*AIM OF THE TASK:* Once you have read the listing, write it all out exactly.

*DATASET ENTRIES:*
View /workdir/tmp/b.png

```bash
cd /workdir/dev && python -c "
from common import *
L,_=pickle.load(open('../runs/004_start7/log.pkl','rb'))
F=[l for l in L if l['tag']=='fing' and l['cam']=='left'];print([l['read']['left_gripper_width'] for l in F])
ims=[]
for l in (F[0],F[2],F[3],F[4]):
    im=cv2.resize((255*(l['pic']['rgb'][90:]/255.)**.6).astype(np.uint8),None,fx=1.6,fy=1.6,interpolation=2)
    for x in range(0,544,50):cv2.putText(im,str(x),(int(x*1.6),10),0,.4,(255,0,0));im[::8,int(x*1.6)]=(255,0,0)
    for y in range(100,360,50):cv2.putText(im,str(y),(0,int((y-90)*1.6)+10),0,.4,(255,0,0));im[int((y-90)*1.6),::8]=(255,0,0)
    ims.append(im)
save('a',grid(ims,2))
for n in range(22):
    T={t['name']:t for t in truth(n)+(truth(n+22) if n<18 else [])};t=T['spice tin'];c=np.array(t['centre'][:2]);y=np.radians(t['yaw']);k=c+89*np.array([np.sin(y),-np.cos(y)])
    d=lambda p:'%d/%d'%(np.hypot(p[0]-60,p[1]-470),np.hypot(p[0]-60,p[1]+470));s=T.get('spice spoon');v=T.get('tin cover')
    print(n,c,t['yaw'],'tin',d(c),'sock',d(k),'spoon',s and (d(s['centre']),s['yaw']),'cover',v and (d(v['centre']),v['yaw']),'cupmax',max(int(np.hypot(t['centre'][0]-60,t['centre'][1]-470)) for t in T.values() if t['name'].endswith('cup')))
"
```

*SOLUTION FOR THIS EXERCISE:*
View /workdir/tmp/b.png

```bash
cd /workdir/dev && python -c "
from common import *
L,_=pickle.load(open('../runs/004_start7/log.pkl','rb'))
F=[l for l in L if l['tag']=='fing' and l['cam']=='left'];print([l['read']['left_gripper_width'] for l in F])
ims=[]
for l in (F[0],F[2],F[3],F[4]):
    im=cv2.resize((255*(l['pic']['rgb'][90:]/255.)**.6).astype(np.uint8),None,fx=1.6,fy=1.6,interpolation=2)
    for x in range(0,544,50):cv2.putText(im,str(x),(int(x*1.6),10),0,.4,(255,0,0));im[::8,int(x*1.6)]=(255,0,0)
    for y in range(100,360,50):cv2.putText(im,str(y),(0,int((y-90)*1.6)+10),0,.4,(255,0,0));im[int((y-90)*1.6),::8]=(255,0,0)
    ims.append(im)
save('a',grid(ims,2))
for n in range(22):
    T={t['name']:t for t in truth(n)+(truth(n+22) if n<18 else [])};t=T['spice tin'];c=np.array(t['centre'][:2]);y=np.radians(t['yaw']);k=c+89*np.array([np.sin(y),-np.cos(y)])
    d=lambda p:'%d/%d'%(np.hypot(p[0]-60,p[1]-470),np.hypot(p[0]-60,p[1]+470));s=T.get('spice spoon');v=T.get('tin cover')
    print(n,c,t['yaw'],'tin',d(c),'sock',d(k),'spoon',s and (d(s['centre']),s['yaw']),'cover',v and (d(v['centre']),v['yaw']),'cupmax',max(int(np.hypot(t['centre'][0]-60,t['centre'][1]-470)) for t in T.values() if t['name'].endswith('cup')))
"
```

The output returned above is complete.